E é justamente por ter empurrado o PR para uma situação muito embaraçosa que o ministro da Construção e Obras Públicas deveria ter solicitado a sua exclusão da comitiva que foi ao Bié. O que qualquer homem sensato faria  era deixar-se ficar em casa e aguardar  a devida e obrigatória punição por haver enganado o Presidente da República e, consequentemente, o país.


O trecho Malange-Saurimo que o PR disse estar completamente reparado. Culpa do Sr. “Cidade dos Ministérios”

Mas Manuel Tavares só teve tal comportamento porque o compromisso do PR de combate à impunidade anda aos ziguezagues. Tem sido titubeante. Temos o caso do ministro Carvalho da Rocha, que também envolveu o país naquilo que os brasileiros chamam saia justa, ou seja, constrangimento, por causa daquela farsa do concurso para a atribuição da licença ao quarto operador da telefonia celular. O que lhe aconteceu? Nyet! O “rapaz” está aí, rijinho da silva.

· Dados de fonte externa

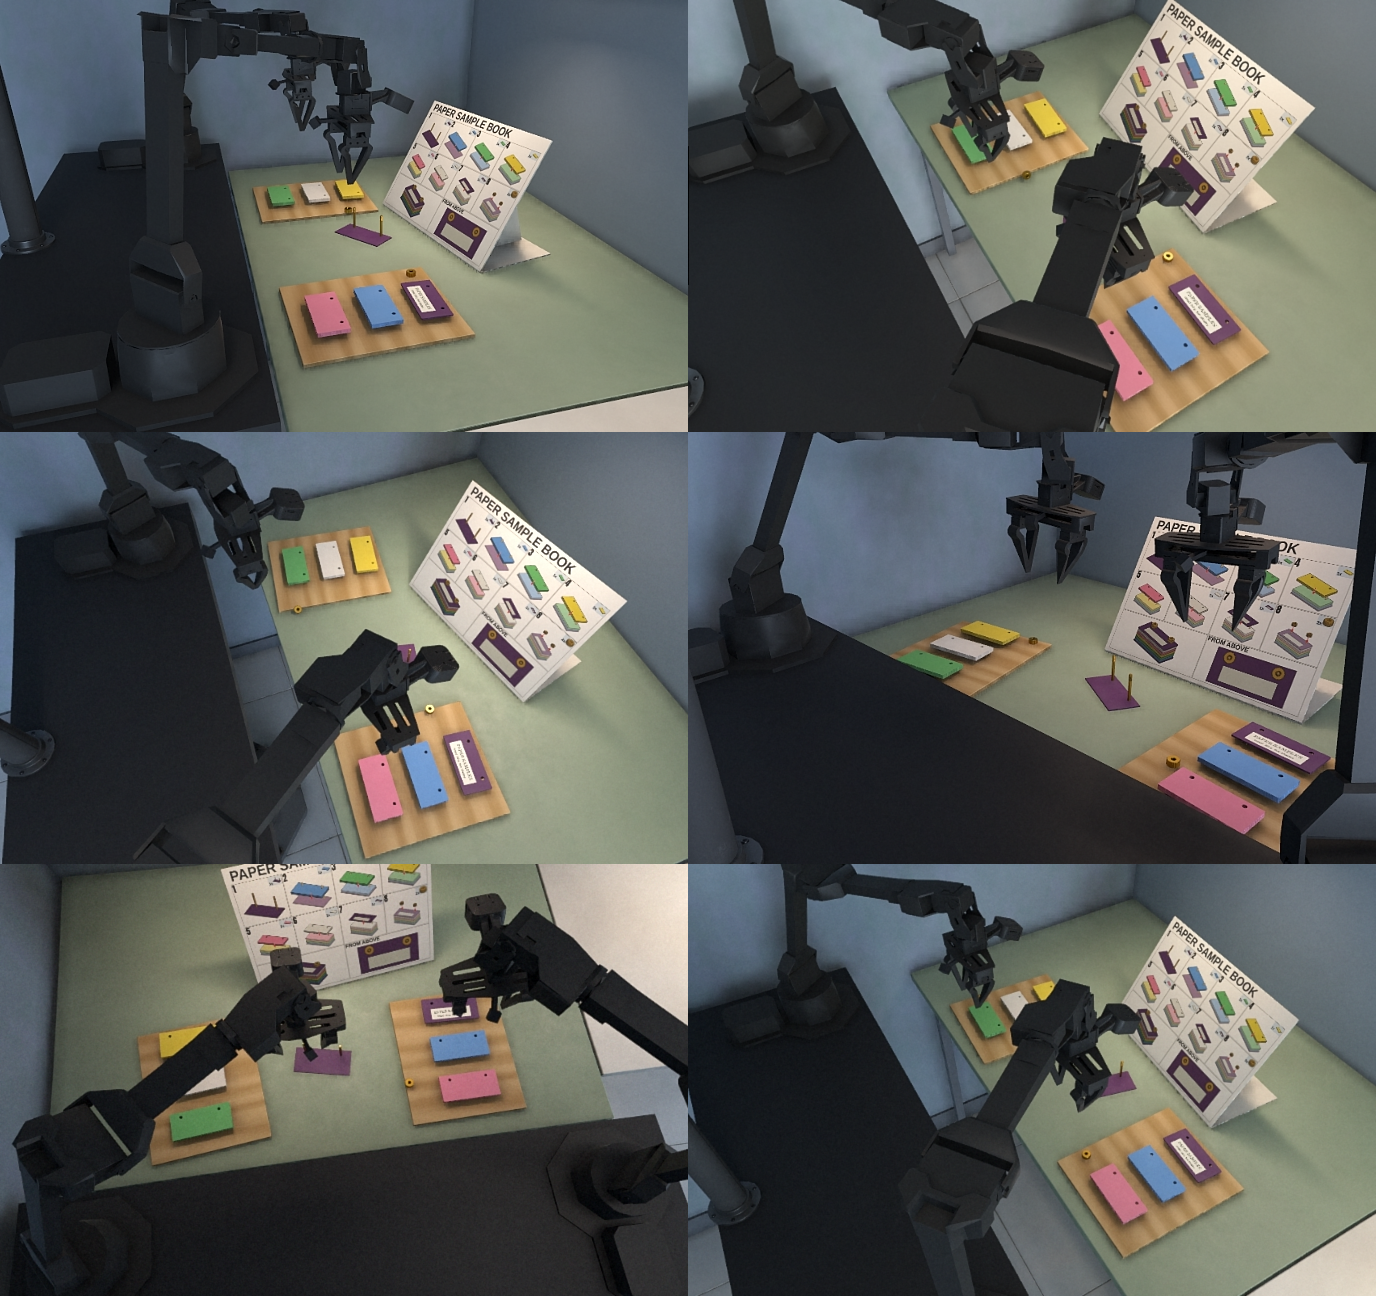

O PR partiu hoje, terça-feira, para uma visita de trabalho à Rússia, mas deixou uma mensagem perturbadora: é que hoje justamente hoje completou-se uma semana desde que transmitiu ao país informações inverídicas. João Lourenço partiu sem ter punido os coadjutores que o enganaram intencionalmente. Será que ele tem alguma dificuldade de identificar os “artistas”? que lhe mentiram?

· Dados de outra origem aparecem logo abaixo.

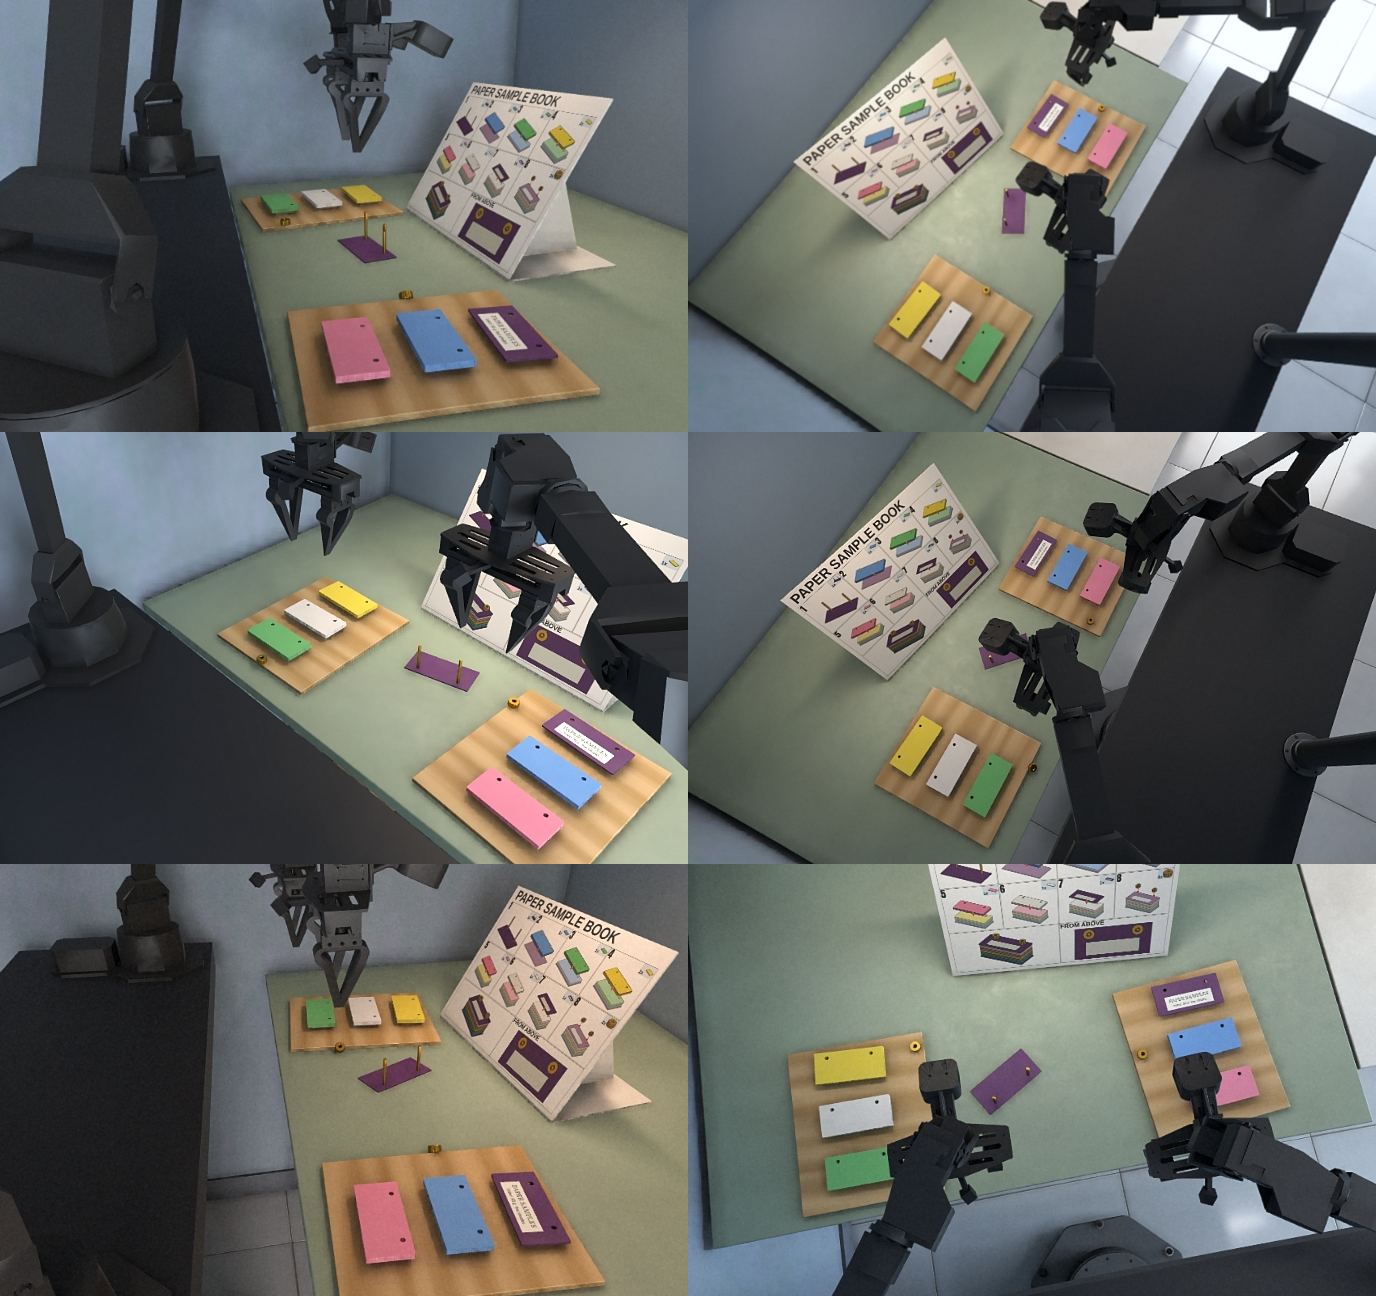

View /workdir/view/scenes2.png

Se tem, a populaça está aqui para ajudar: Manuel Tavares ( para o caso da patranha da estrada 230) e o seu “protegido” Carvalho  da Rocha, “Mr. Satélite” ( para o caso da Mediateca do “Vié”).
Faça o seu papel. Sr. Presidente. Não conte com a indulgência infinita dos angolanos.

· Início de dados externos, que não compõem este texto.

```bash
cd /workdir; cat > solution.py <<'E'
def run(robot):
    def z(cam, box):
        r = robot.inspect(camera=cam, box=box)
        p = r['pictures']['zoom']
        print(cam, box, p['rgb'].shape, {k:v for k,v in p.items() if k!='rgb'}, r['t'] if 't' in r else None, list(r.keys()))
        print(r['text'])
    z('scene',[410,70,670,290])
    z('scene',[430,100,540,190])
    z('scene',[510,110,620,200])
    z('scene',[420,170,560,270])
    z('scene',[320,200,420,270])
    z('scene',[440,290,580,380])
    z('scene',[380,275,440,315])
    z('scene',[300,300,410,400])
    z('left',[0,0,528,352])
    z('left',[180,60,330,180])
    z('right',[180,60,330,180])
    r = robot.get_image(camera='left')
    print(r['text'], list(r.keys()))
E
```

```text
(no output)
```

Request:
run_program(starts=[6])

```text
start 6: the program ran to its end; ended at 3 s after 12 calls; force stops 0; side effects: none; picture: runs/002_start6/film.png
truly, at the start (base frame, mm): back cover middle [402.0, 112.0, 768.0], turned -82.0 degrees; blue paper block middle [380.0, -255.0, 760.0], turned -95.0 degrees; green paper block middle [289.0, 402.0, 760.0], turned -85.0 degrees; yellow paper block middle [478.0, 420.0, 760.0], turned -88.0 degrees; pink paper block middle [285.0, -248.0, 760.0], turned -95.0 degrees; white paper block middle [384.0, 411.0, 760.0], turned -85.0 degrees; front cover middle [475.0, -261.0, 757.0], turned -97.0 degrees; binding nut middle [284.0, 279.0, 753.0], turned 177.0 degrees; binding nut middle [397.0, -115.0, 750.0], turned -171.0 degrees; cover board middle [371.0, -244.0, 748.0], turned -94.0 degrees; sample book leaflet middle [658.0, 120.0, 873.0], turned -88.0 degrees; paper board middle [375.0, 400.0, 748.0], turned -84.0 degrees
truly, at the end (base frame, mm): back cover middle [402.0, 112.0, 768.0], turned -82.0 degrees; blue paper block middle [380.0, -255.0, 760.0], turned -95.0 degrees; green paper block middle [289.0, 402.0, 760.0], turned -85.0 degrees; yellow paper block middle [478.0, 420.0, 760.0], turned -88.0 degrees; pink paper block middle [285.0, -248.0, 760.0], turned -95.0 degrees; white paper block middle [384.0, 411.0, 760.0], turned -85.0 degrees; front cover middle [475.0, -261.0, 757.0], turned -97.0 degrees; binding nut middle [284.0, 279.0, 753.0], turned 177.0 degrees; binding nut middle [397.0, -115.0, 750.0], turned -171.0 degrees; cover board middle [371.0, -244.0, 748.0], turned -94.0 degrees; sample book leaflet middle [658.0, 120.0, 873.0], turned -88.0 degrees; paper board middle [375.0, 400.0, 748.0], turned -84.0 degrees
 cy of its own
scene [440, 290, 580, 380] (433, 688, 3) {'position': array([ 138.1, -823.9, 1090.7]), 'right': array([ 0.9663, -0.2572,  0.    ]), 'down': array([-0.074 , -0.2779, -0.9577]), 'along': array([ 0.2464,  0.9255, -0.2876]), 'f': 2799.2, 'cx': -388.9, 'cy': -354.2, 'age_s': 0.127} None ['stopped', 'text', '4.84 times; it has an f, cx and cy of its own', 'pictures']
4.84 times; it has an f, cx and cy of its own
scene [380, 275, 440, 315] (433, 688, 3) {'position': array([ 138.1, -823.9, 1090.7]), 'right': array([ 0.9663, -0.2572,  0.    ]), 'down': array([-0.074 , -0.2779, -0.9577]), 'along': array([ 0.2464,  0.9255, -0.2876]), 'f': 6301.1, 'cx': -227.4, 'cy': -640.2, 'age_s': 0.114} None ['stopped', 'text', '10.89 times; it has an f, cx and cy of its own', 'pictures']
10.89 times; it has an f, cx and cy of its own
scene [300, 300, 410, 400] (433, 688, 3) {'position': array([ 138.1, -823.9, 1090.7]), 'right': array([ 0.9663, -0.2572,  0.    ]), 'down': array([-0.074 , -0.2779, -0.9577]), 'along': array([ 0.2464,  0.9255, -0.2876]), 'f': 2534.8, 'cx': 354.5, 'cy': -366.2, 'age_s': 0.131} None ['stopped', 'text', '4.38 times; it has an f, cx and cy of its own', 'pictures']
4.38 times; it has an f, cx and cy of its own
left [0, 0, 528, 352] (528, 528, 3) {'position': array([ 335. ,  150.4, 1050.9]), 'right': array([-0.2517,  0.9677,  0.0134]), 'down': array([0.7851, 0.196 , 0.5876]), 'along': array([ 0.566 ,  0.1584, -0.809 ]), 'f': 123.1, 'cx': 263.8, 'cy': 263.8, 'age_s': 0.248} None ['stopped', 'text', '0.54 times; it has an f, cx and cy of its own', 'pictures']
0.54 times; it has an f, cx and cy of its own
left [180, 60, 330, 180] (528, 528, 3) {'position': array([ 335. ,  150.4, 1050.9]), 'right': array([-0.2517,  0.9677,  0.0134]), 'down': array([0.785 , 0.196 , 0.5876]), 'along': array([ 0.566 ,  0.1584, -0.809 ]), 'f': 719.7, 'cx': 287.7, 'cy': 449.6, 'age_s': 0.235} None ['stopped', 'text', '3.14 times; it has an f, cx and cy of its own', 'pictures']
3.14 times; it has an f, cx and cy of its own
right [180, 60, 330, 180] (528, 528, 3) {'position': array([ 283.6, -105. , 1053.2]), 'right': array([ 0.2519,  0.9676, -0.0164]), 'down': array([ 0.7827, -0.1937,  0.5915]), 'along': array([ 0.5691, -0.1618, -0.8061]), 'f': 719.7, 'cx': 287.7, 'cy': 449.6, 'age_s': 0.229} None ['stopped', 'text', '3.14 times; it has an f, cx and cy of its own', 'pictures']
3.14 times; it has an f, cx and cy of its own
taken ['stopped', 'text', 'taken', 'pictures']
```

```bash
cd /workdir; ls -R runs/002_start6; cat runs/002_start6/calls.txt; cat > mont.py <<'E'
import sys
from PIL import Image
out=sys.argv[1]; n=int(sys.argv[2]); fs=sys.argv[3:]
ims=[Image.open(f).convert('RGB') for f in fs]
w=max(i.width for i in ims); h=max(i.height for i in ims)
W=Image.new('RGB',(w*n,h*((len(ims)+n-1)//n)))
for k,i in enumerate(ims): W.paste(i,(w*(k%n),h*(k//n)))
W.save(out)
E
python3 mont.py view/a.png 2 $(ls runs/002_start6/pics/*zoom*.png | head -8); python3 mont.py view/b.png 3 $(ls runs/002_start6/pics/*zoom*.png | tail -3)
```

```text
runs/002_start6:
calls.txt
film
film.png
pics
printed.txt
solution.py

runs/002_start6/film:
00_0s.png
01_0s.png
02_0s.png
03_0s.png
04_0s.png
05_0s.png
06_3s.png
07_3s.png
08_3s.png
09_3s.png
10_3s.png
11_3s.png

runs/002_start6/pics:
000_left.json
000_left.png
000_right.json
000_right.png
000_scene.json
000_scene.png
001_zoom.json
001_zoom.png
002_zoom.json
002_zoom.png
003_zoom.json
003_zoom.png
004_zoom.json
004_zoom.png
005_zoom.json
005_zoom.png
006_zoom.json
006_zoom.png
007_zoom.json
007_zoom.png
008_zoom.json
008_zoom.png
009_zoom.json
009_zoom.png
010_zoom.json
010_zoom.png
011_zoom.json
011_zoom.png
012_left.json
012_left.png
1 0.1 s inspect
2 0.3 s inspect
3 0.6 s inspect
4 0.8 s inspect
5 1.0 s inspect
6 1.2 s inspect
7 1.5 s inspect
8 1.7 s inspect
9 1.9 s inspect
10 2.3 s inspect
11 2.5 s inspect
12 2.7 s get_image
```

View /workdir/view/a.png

A sua posição não permite misturar amizades com interesses do Estado.
Sr. Presidente puna exemplarmente os dois mentirosos e transmita aos outros seus auxiliares a mensagem de que basta, mas basta mesmo, de tratarem os cidadãos angolanos com escárnio. Se o PR nada fizer, “forçará” os angolanos a chamarem à colação a máxima segundo a qual “diz-me com quem andas e dir-te-ei quem és”.
É isso que o Sr. quer mesmo?
Quanto aos dois ministros o conselho é que não esperem ser demitidos. Ponham-se já ao fresco, com o que dariam aos vossos familiares e amigos pelo menos um motivo de orgulho.